ZooKeeper Observers解决节点过多时写性能下降问题
ZooKeeper Observers
Observers: Scaling ZooKeeper Without Hurting Write Performance
Although ZooKeeper performs very well by having clients connect directly to voting members of the ensemble, this architecture makes it hard to scale out to huge numbers of clients. The problem is that as we add more voting members, the write performance drops. This is due to the fact that a write operation requires the agreement of (in general) at least half the nodes in an ensemble and therefore the cost of a vote can increase significantly as more voters are added.
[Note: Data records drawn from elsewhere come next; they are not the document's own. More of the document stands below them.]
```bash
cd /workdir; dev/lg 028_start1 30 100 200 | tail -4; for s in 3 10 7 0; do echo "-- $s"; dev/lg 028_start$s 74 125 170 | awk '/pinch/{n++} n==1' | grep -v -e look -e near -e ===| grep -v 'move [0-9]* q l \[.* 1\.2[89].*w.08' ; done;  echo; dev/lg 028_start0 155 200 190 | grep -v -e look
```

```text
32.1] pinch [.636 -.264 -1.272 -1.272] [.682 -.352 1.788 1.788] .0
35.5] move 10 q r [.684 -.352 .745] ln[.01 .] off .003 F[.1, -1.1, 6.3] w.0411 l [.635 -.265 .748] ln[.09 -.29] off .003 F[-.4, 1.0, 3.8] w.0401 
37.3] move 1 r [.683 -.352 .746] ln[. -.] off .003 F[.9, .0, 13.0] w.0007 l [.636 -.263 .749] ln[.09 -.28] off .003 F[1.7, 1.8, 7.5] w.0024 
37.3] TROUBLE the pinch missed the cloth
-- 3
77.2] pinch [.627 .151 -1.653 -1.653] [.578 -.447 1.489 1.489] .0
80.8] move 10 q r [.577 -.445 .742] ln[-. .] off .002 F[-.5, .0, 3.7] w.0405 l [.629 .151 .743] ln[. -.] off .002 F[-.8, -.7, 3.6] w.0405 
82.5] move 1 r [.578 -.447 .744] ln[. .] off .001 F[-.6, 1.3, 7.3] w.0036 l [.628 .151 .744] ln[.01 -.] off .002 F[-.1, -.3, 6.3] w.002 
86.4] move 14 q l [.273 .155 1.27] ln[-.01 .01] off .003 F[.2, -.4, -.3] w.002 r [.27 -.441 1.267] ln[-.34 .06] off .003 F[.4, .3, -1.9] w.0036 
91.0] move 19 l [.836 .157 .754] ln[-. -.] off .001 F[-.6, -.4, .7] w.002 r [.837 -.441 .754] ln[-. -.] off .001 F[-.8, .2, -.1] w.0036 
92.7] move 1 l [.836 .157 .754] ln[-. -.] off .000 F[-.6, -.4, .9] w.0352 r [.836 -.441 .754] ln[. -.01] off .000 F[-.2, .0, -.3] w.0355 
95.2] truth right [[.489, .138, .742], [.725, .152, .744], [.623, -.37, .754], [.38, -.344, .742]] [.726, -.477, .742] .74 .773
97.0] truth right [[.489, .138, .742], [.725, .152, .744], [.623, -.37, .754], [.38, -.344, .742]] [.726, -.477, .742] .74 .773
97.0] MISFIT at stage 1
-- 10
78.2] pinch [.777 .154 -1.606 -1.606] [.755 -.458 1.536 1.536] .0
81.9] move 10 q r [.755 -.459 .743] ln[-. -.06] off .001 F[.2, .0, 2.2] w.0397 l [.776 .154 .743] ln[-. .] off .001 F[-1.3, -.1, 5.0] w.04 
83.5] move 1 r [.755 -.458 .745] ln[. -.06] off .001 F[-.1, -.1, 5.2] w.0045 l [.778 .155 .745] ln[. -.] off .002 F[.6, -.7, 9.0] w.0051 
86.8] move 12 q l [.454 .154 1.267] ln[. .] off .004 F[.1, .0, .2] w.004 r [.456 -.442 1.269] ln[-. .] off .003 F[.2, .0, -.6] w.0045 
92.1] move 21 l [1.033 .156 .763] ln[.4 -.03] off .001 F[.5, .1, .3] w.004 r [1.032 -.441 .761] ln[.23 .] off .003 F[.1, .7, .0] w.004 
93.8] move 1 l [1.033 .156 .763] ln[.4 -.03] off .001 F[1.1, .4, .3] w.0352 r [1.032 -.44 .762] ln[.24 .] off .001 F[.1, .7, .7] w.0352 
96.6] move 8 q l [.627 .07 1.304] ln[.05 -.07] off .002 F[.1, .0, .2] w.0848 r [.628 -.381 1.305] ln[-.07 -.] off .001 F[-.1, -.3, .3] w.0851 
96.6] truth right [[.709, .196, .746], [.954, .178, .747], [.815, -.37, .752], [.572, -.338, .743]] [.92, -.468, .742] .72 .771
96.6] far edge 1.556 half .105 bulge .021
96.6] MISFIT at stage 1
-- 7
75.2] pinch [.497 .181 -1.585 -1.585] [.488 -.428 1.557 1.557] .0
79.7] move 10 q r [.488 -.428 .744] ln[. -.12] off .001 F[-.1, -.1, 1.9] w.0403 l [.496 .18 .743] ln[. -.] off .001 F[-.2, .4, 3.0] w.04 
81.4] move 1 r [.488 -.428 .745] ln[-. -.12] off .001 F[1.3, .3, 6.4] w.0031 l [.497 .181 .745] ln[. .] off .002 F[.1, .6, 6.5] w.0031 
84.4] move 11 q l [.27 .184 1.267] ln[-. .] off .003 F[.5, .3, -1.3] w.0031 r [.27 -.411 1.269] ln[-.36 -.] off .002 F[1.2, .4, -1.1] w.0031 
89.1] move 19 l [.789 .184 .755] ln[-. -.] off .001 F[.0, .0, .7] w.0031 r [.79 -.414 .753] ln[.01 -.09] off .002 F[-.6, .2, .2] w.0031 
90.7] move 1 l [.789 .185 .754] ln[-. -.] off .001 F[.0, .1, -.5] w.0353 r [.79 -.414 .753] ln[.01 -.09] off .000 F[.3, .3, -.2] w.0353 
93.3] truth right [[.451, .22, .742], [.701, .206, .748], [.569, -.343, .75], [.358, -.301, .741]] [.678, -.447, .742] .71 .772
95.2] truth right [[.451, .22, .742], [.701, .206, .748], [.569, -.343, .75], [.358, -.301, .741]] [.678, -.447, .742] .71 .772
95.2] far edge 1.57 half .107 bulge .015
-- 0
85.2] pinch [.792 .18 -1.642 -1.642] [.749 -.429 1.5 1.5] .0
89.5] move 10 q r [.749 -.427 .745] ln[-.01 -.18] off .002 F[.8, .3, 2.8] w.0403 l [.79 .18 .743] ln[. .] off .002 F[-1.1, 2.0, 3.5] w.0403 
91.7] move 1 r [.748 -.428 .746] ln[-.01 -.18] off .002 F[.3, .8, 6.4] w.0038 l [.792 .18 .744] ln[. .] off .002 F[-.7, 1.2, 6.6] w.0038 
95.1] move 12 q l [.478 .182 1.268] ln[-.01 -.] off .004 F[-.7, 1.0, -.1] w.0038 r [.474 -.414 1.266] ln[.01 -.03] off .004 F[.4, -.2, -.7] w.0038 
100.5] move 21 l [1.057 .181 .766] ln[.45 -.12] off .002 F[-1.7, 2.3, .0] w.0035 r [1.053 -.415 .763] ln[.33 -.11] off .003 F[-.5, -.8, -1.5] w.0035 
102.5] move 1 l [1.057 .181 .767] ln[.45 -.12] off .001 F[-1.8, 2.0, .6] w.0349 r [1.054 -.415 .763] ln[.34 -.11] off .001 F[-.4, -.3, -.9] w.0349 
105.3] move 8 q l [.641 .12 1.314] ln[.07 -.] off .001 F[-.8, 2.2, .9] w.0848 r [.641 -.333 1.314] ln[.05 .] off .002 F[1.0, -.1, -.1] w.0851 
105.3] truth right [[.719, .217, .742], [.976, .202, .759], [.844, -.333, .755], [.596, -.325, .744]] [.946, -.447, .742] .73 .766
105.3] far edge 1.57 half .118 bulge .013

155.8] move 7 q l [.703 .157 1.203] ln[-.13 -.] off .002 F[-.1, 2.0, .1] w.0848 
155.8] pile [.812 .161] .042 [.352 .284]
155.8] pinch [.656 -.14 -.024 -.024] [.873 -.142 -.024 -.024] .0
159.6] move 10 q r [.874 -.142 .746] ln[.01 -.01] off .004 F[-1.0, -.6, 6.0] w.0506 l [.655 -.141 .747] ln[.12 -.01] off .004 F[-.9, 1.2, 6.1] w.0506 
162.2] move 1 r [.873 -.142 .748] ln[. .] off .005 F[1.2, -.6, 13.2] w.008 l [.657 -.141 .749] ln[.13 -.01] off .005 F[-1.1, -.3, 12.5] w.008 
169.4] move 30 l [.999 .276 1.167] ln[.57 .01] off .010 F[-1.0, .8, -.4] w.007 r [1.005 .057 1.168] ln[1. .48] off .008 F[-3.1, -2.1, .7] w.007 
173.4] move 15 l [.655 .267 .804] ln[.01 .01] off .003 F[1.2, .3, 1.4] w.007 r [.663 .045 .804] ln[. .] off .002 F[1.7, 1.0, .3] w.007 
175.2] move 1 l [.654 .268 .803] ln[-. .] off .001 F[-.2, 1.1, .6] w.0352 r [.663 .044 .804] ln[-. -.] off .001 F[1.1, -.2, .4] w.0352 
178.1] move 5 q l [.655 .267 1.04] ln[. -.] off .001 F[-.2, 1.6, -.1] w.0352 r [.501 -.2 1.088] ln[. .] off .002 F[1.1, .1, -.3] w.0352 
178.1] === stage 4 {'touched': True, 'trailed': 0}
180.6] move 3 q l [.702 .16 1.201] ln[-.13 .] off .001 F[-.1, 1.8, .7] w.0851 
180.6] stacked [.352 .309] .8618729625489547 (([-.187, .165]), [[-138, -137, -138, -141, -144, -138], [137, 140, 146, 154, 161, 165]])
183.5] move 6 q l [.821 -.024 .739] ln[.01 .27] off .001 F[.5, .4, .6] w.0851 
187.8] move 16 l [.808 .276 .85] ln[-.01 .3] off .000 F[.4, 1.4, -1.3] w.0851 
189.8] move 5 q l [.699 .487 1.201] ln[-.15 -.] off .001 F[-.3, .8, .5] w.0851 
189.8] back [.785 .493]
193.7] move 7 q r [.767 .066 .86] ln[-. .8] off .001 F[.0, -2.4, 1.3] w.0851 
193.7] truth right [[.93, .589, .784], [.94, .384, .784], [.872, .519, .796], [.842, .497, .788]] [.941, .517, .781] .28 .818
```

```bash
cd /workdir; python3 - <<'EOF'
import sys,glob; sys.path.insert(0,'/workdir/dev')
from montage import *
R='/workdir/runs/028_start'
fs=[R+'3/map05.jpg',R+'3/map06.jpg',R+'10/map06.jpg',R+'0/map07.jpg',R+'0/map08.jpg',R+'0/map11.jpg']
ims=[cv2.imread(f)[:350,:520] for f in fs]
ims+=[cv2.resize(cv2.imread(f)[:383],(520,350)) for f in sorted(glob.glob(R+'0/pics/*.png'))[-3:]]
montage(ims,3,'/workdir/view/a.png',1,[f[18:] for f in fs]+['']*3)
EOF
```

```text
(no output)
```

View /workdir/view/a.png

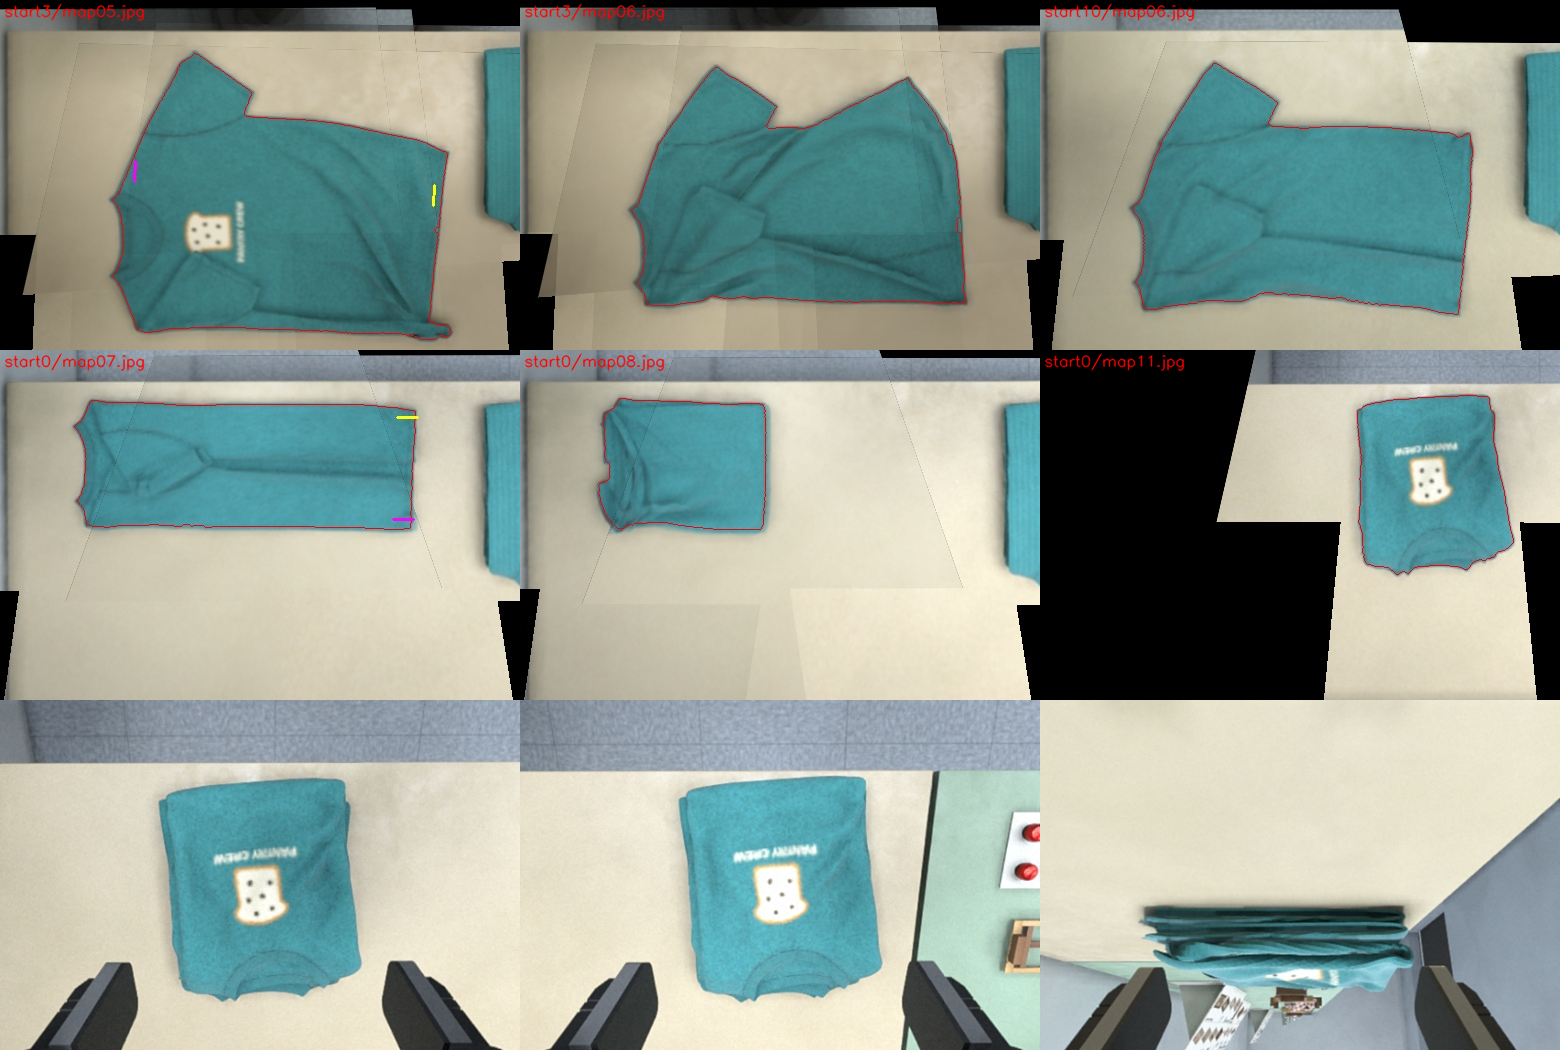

We have introduced a new type of ZooKeeper node called an Observer which helps address this problem and further improves ZooKeeper's scalability. Observers are non-voting members of an ensemble which only hear the results of votes, not the agreement protocol that leads up to them. Other than this simple distinction, Observers function exactly the same as Followers - clients may connect to them and send read and write requests to them. Observers forward these requests to the Leader like Followers do, but they then simply wait to hear the result of the vote. Because of this, we can increase the number of Observers as much as we like without harming the performance of votes.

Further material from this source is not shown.